26 de outubro de 2012

A caminho de casa vejo sentado na paragem do autocarro um homem com um fato completo, muito engomado. Tem a camisa aberta dois ou três botões, o cabelo encaracolado puxado para trás, os olhos grandes, maiores que o rosto, muitos sinais pequenos como a minha mãe e é moreno como um cabrita. Encurvado, segura um pequeno pacote de papel nas mãos, de onde tira castanhas ainda a fumegar. Chego à paragem e depois de fumar um cigarro, sento-me ao seu lado e desejo uma daquelas castanhas. Ele oferece-me uma, eu estou sem grande surpresa. Qualquer coisa neste homem me parecia familiar, como se tivéssemos marcado ali encontro, neste dia e a esta hora.
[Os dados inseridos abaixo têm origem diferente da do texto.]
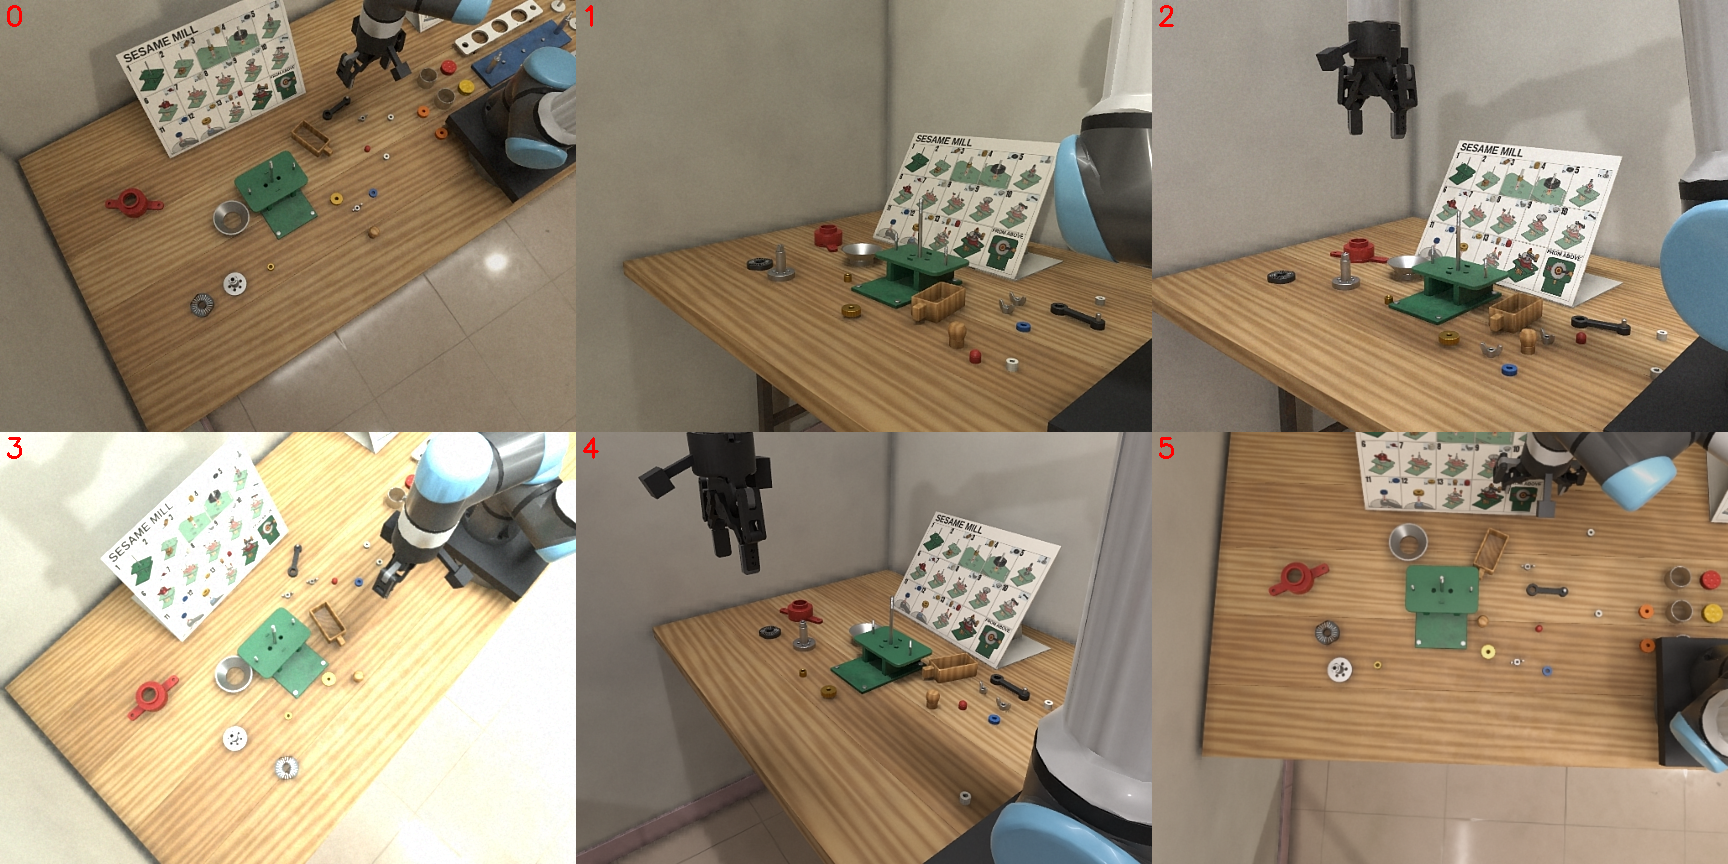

Enquanto descasco a castanha, digo-lhe para agradecer e porque é verdade: «É a primeira que vou comer este ano! Parece estar bem assada.» Ele sorri, confirma a veracidade do que acabo de dizer e imediatamente prolonga a conversa com um convite para jantar. Recuso o mais delicadamente possível, dizendo que vou ao cinema, o que é verdade. Então ele começa a falar sobre cinema, ou melhor, sobre cinemas.
Diz primeiro que ao que parece, «esse acontecimento que anda aí com muitos filmes, que passa depois da televisão» está a ter muito sucesso. «O DocLisboa?», pergunto, «Isso mesmo!», responde sorrindo. Depois fala dos cinemas onde costumava ir em Lisboa. A lista é infindável. Éden, Odeon, Paris, São Jorge, Alvalade, Quarteto, Cinearte, um que havia no Coliseu, o do Chiado(-Terrasse), o Império, o Monumental e mais. Estou impressionada, e digo-lho, com a quantidade de salas de cinema que havia em Lisboa. Ele responde, naturalmente, que a televisão veio alterar tudo. Vejo-o olhar para a frente e hesitar brevemente antes de me segredar: «Aqui que ninguém nos ouve, eu até chegava a ir aos Piolhos». «Os Piolhos? O que eram os Piolhos?», pergunto, imaginando já a resposta. «O Piolho era ali no Olympia! E havia outro lá em baixo, no Martim Moniz!» Olhos nos olhos, bem abertos, largamos os dois a rir. Quando olhávamos um para o outro riamos mais alto. Um outro homem na paragem olhava para nós com um ar desconfiado. O homem das castanhas diz-me baixinho: «As sessões eram contínuas...!» E voltamos a rir antes de ficarmos os dois em silêncio a olhar para a frente, a pairar.